The exclusions typically define "artificial intelligence" broadly — capturing machine learning systems, generative AI, autonomous decision systems, expert systems, and natural language processing tools — and then exclude coverage for losses caused by or resulting from AI used in the insured's operations, products, or services. The scope spans all three CGL insuring agreements:
Coverage A — Bodily Injury and Property Damage. Claims for physical harm or property damage where the AI system in the insured's operations or products contributed to the loss. A manufacturer using AI-based quality control that misses a defect causing product injury, a logistics company whose AI routing system contributes to a vehicle accident, a facility using AI-controlled equipment that causes a worker injury — all face Coverage A denial under a broadly written AI exclusion.
Coverage B — Personal and Advertising Injury. Claims for defamation, copyright infringement, privacy violations, and similar offenses where the harm arises from AI-generated content or AI-mediated communications. A business using generative AI to produce marketing copy later alleged to be defamatory or to infringe a copyright may find that Coverage B's response is barred if the AI generated the offending material.

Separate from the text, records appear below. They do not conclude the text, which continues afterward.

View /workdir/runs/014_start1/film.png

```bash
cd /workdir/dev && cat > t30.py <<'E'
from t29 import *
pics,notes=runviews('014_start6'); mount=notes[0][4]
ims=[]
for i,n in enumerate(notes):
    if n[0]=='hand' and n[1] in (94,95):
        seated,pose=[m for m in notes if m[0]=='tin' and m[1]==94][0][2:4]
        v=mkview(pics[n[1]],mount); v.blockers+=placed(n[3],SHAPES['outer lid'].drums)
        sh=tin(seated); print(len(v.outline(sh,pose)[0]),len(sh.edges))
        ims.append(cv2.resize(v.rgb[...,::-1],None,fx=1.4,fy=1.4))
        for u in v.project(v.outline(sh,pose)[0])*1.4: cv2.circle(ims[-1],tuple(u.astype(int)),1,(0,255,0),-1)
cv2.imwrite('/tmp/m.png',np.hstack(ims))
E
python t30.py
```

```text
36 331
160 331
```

Products Liability (Coverage A Extension). AI-enabled products that cause bodily injury or property damage after sale or distribution. Any business selling, distributing, or licensing a product with an integrated AI component — hardware, software, or a combination — faces products liability exposure that AI exclusions may remove from the CGL.
The precise language, defined terms, scope carve-outs, and effective dates vary by carrier and by state. Some carriers adopt ISO language verbatim; others file proprietary AI exclusion endorsements with narrower or broader definitions of what qualifies as "artificial intelligence." Reading the actual policy form is not optional — carrier-filed language governs, and no two carriers' AI exclusions are identical.
Who Is Most Exposed
Not every commercial client faces equal exposure. The risk is highest for clients who:
Sell or license AI-enabled products. Any business that delivers an AI-integrated product to customers — software companies, tech-enabled professional services, AI-embedded hardware — faces the broadest exposure. Products liability for AI-caused harm in a product context is the clearest and most commercially significant gap created by these exclusions.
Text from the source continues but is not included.